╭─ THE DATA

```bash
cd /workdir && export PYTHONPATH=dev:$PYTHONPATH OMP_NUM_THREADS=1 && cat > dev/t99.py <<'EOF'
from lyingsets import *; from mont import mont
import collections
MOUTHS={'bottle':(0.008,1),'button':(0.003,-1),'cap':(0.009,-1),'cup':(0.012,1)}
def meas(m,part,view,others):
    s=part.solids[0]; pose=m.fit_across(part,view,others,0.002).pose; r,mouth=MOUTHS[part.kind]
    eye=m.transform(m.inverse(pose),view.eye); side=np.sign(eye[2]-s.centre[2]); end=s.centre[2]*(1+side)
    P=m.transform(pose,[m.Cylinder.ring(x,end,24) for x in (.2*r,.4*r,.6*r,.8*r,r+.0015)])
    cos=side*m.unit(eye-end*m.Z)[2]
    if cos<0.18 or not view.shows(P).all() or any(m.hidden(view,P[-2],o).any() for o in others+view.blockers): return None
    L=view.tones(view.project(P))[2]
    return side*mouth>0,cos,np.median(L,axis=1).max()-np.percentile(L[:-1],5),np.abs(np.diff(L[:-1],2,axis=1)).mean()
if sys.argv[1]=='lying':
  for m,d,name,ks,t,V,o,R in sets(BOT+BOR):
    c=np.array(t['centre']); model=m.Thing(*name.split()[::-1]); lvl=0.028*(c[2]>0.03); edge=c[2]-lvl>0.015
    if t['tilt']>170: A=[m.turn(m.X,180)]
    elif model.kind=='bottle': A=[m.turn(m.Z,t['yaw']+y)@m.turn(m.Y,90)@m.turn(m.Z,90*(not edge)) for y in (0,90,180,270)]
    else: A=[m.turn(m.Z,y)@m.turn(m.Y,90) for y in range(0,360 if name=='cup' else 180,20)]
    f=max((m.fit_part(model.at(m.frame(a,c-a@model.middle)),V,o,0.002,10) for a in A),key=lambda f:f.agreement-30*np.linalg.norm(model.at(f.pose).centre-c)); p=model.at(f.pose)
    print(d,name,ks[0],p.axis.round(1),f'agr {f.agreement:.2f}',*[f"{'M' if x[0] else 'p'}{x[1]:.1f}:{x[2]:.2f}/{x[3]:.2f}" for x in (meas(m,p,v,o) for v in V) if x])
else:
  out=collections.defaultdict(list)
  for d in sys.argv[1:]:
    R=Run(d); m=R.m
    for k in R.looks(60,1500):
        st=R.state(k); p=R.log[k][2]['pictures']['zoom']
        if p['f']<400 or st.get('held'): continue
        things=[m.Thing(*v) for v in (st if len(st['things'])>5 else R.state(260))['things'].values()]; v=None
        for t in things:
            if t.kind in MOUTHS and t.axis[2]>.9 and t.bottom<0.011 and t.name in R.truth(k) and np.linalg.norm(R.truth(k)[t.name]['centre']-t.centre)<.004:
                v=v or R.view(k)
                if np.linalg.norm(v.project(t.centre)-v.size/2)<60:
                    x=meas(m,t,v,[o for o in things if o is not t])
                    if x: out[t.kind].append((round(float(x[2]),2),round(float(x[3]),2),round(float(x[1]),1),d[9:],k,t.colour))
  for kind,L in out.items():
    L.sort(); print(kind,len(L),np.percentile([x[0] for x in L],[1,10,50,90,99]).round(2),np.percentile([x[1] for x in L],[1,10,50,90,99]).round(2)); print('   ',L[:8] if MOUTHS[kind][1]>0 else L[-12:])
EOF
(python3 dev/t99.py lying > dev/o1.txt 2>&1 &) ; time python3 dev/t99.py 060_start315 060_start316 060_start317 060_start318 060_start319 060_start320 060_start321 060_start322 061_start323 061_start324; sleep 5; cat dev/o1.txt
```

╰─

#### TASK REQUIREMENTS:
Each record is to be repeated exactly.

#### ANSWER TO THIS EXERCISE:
```bash
cd /workdir && export PYTHONPATH=dev:$PYTHONPATH OMP_NUM_THREADS=1 && cat > dev/t99.py <<'EOF'
from lyingsets import *; from mont import mont
import collections
MOUTHS={'bottle':(0.008,1),'button':(0.003,-1),'cap':(0.009,-1),'cup':(0.012,1)}
def meas(m,part,view,others):
    s=part.solids[0]; pose=m.fit_across(part,view,others,0.002).pose; r,mouth=MOUTHS[part.kind]
    eye=m.transform(m.inverse(pose),view.eye); side=np.sign(eye[2]-s.centre[2]); end=s.centre[2]*(1+side)
    P=m.transform(pose,[m.Cylinder.ring(x,end,24) for x in (.2*r,.4*r,.6*r,.8*r,r+.0015)])
    cos=side*m.unit(eye-end*m.Z)[2]
    if cos<0.18 or not view.shows(P).all() or any(m.hidden(view,P[-2],o).any() for o in others+view.blockers): return None
    L=view.tones(view.project(P))[2]
    return side*mouth>0,cos,np.median(L,axis=1).max()-np.percentile(L[:-1],5),np.abs(np.diff(L[:-1],2,axis=1)).mean()
if sys.argv[1]=='lying':
  for m,d,name,ks,t,V,o,R in sets(BOT+BOR):
    c=np.array(t['centre']); model=m.Thing(*name.split()[::-1]); lvl=0.028*(c[2]>0.03); edge=c[2]-lvl>0.015
    if t['tilt']>170: A=[m.turn(m.X,180)]
    elif model.kind=='bottle': A=[m.turn(m.Z,t['yaw']+y)@m.turn(m.Y,90)@m.turn(m.Z,90*(not edge)) for y in (0,90,180,270)]
    else: A=[m.turn(m.Z,y)@m.turn(m.Y,90) for y in range(0,360 if name=='cup' else 180,20)]
    f=max((m.fit_part(model.at(m.frame(a,c-a@model.middle)),V,o,0.002,10) for a in A),key=lambda f:f.agreement-30*np.linalg.norm(model.at(f.pose).centre-c)); p=model.at(f.pose)
    print(d,name,ks[0],p.axis.round(1),f'agr {f.agreement:.2f}',*[f"{'M' if x[0] else 'p'}{x[1]:.1f}:{x[2]:.2f}/{x[3]:.2f}" for x in (meas(m,p,v,o) for v in V) if x])
else:
  out=collections.defaultdict(list)
  for d in sys.argv[1:]:
    R=Run(d); m=R.m
    for k in R.looks(60,1500):
        st=R.state(k); p=R.log[k][2]['pictures']['zoom']
        if p['f']<400 or st.get('held'): continue
        things=[m.Thing(*v) for v in (st if len(st['things'])>5 else R.state(260))['things'].values()]; v=None
        for t in things:
            if t.kind in MOUTHS and t.axis[2]>.9 and t.bottom<0.011 and t.name in R.truth(k) and np.linalg.norm(R.truth(k)[t.name]['centre']-t.centre)<.004:
                v=v or R.view(k)
                if np.linalg.norm(v.project(t.centre)-v.size/2)<60:
                    x=meas(m,t,v,[o for o in things if o is not t])
                    if x: out[t.kind].append((round(float(x[2]),2),round(float(x[3]),2),round(float(x[1]),1),d[9:],k,t.colour))
  for kind,L in out.items():
    L.sort(); print(kind,len(L),np.percentile([x[0] for x in L],[1,10,50,90,99]).round(2),np.percentile([x[1] for x in L],[1,10,50,90,99]).round(2)); print('   ',L[:8] if MOUTHS[kind][1]>0 else L[-12:])
EOF
(python3 dev/t99.py lying > dev/o1.txt 2>&1 &) ; time python3 dev/t99.py 060_start315 060_start316 060_start317 060_start318 060_start319 060_start320 060_start321 060_start322 061_start323 061_start324; sleep 5; cat dev/o1.txt
```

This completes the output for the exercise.